Kredi derecelendirme kuruluşu Fitch Ratings, Türkiye ekonomisinde yaşanan daralmanın etkilerini analiz etti. Finansal esnekliğin sınırlandığı, tüketici güveninin azaldığı bir sürecin yaşandığını belirterek, Şirketlerin, maliyet artışlarını müşteriye yansıtmada zorlanacakları uyarısında bulundu. Fitch Ratings, 2019’un Türk perakende ve tüketici ürünleri sektörü için zorlu bir yıl olacağını, tüketici güveninin düşmeye devam etmesinin şirketlerin satış hacimleri ve maliyet artışlarını tüketicilere yansıtma kabiliyetleri üzerinde baskı yaratacağını bildirdi.

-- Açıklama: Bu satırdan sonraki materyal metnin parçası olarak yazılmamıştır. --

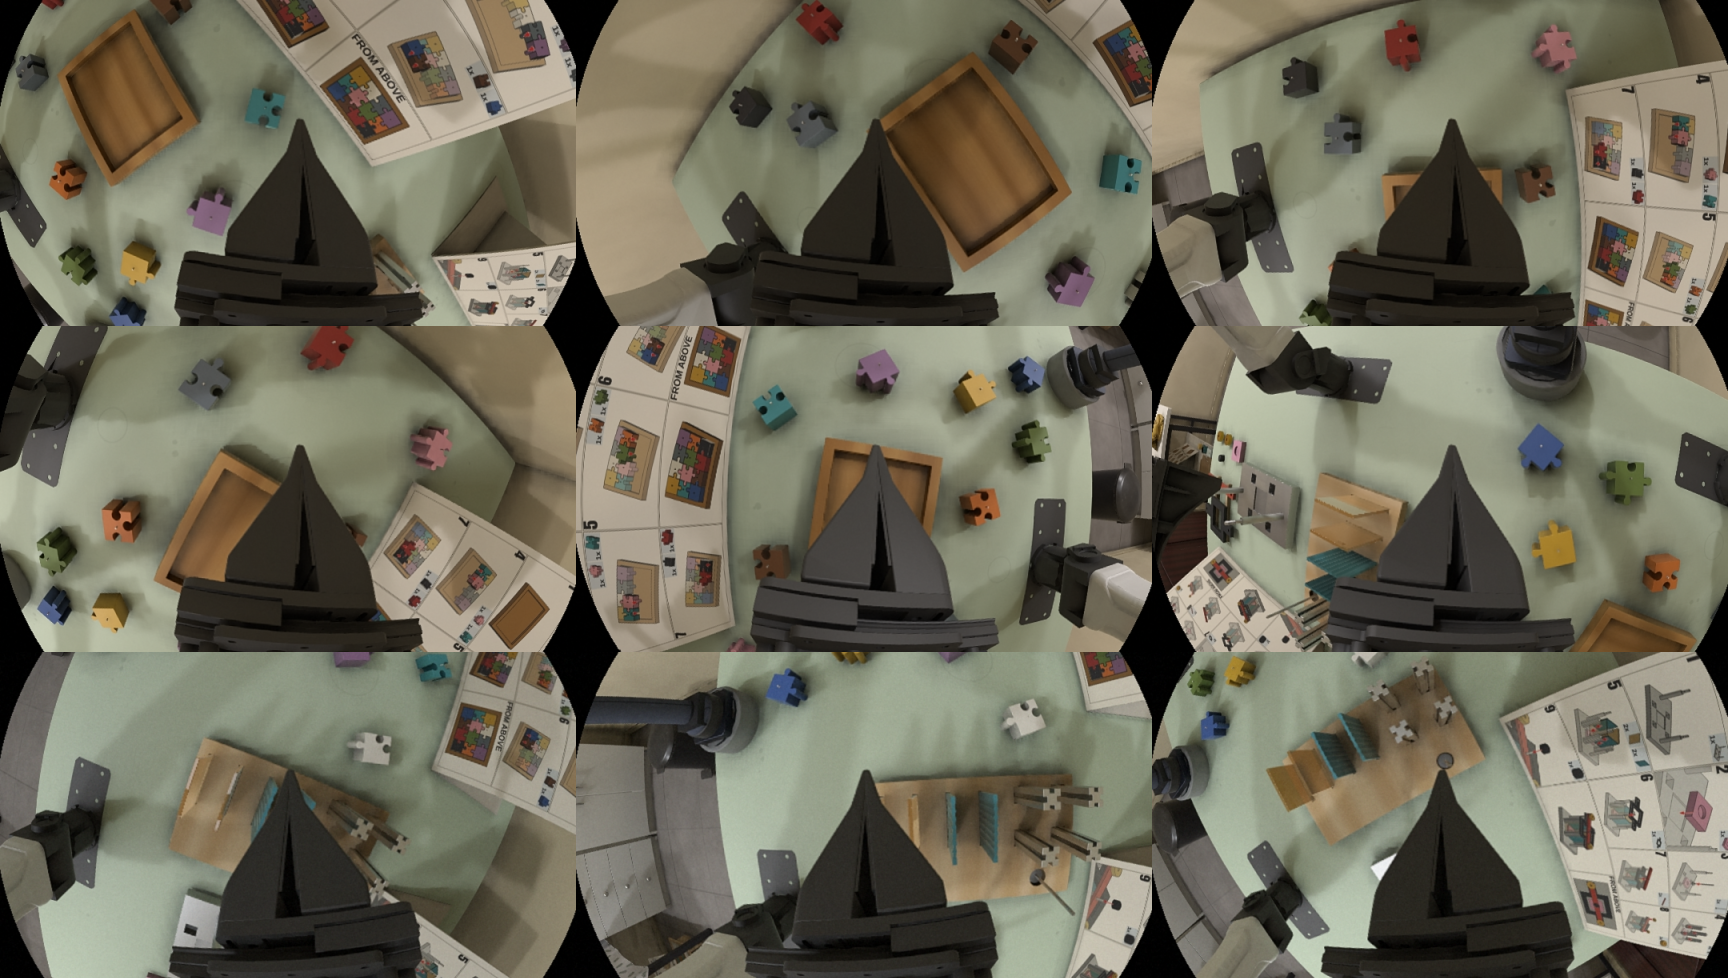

Artan finansman maliyetlerinin, finansmana ulaşım zorluklarının ve yükselen döviz cinsinden borçların perakende ve tüketici ürünleri sektöründe finansal esnekliği sınırlayacağını belirten Fitch, bu risklerin hali hazırda kredi notlarına dahil edildiğini vurguladı.
Yaşar ve Migros vurgusu
Fitch, Yaşar Holding ve Migros’un faaliyet ortamında daha fazla kötüleşmeye karşı en kırılgan şirketler olduklarını belirtti. Kredi derecelendirme kuruluşu, bütün bu zorluklara rağmen 2019’un büyüme imkanlarını beraberinde getireceğini, bu şirketlerin geleneksel perakendecilerden pazar payı almak için iyi konumda olduklarını söyledi.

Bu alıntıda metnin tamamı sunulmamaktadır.